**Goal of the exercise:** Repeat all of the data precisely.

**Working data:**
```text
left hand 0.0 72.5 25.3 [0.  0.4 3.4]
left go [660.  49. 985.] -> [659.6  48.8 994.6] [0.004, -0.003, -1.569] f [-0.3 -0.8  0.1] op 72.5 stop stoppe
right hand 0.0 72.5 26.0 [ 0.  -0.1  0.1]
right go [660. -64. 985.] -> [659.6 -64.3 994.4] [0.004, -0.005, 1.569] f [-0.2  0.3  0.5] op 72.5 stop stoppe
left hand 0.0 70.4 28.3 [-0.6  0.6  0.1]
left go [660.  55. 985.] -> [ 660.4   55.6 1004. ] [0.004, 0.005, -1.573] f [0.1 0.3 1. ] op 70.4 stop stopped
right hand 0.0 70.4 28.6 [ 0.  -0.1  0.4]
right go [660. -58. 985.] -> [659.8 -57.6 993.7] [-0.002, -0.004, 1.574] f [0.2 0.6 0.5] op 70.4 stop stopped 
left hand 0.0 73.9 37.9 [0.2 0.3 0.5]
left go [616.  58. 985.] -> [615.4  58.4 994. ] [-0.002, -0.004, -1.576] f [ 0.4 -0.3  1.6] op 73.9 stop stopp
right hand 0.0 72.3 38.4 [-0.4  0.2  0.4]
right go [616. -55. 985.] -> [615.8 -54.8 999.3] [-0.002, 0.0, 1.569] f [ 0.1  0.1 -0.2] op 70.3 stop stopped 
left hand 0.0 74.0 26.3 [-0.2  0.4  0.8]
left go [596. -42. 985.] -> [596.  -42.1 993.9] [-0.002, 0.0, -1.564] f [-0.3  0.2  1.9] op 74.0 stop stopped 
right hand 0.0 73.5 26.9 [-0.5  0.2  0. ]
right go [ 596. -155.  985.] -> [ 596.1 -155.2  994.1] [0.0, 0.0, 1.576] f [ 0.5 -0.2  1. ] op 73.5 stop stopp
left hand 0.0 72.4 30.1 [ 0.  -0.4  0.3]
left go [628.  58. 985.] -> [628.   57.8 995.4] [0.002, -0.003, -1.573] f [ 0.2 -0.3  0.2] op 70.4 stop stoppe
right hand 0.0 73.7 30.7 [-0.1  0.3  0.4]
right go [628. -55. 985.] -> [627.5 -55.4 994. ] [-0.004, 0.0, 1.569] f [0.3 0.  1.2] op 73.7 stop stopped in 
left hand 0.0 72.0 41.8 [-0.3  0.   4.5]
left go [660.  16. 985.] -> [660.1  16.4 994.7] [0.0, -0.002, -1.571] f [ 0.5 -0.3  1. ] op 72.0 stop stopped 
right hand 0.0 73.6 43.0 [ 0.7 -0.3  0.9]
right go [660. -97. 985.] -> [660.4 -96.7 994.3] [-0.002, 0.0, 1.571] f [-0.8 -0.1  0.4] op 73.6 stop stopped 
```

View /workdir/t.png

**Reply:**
```text
left hand 0.0 72.5 25.3 [0.  0.4 3.4]
left go [660.  49. 985.] -> [659.6  48.8 994.6] [0.004, -0.003, -1.569] f [-0.3 -0.8  0.1] op 72.5 stop stoppe
right hand 0.0 72.5 26.0 [ 0.  -0.1  0.1]
right go [660. -64. 985.] -> [659.6 -64.3 994.4] [0.004, -0.005, 1.569] f [-0.2  0.3  0.5] op 72.5 stop stoppe
left hand 0.0 70.4 28.3 [-0.6  0.6  0.1]
left go [660.  55. 985.] -> [ 660.4   55.6 1004. ] [0.004, 0.005, -1.573] f [0.1 0.3 1. ] op 70.4 stop stopped
right hand 0.0 70.4 28.6 [ 0.  -0.1  0.4]
right go [660. -58. 985.] -> [659.8 -57.6 993.7] [-0.002, -0.004, 1.574] f [0.2 0.6 0.5] op 70.4 stop stopped 
left hand 0.0 73.9 37.9 [0.2 0.3 0.5]
left go [616.  58. 985.] -> [615.4  58.4 994. ] [-0.002, -0.004, -1.576] f [ 0.4 -0.3  1.6] op 73.9 stop stopp
right hand 0.0 72.3 38.4 [-0.4  0.2  0.4]
right go [616. -55. 985.] -> [615.8 -54.8 999.3] [-0.002, 0.0, 1.569] f [ 0.1  0.1 -0.2] op 70.3 stop stopped 
left hand 0.0 74.0 26.3 [-0.2  0.4  0.8]
left go [596. -42. 985.] -> [596.  -42.1 993.9] [-0.002, 0.0, -1.564] f [-0.3  0.2  1.9] op 74.0 stop stopped 
right hand 0.0 73.5 26.9 [-0.5  0.2  0. ]
right go [ 596. -155.  985.] -> [ 596.1 -155.2  994.1] [0.0, 0.0, 1.576] f [ 0.5 -0.2  1. ] op 73.5 stop stopp
left hand 0.0 72.4 30.1 [ 0.  -0.4  0.3]
left go [628.  58. 985.] -> [628.   57.8 995.4] [0.002, -0.003, -1.573] f [ 0.2 -0.3  0.2] op 70.4 stop stoppe
right hand 0.0 73.7 30.7 [-0.1  0.3  0.4]
right go [628. -55. 985.] -> [627.5 -55.4 994. ] [-0.004, 0.0, 1.569] f [0.3 0.  1.2] op 73.7 stop stopped in 
left hand 0.0 72.0 41.8 [-0.3  0.   4.5]
left go [660.  16. 985.] -> [660.1  16.4 994.7] [0.0, -0.002, -1.571] f [ 0.5 -0.3  1. ] op 72.0 stop stopped 
right hand 0.0 73.6 43.0 [ 0.7 -0.3  0.9]
right go [660. -97. 985.] -> [660.4 -96.7 994.3] [-0.002, 0.0, 1.571] f [-0.8 -0.1  0.4] op 73.6 stop stopped 
```

View /workdir/t.png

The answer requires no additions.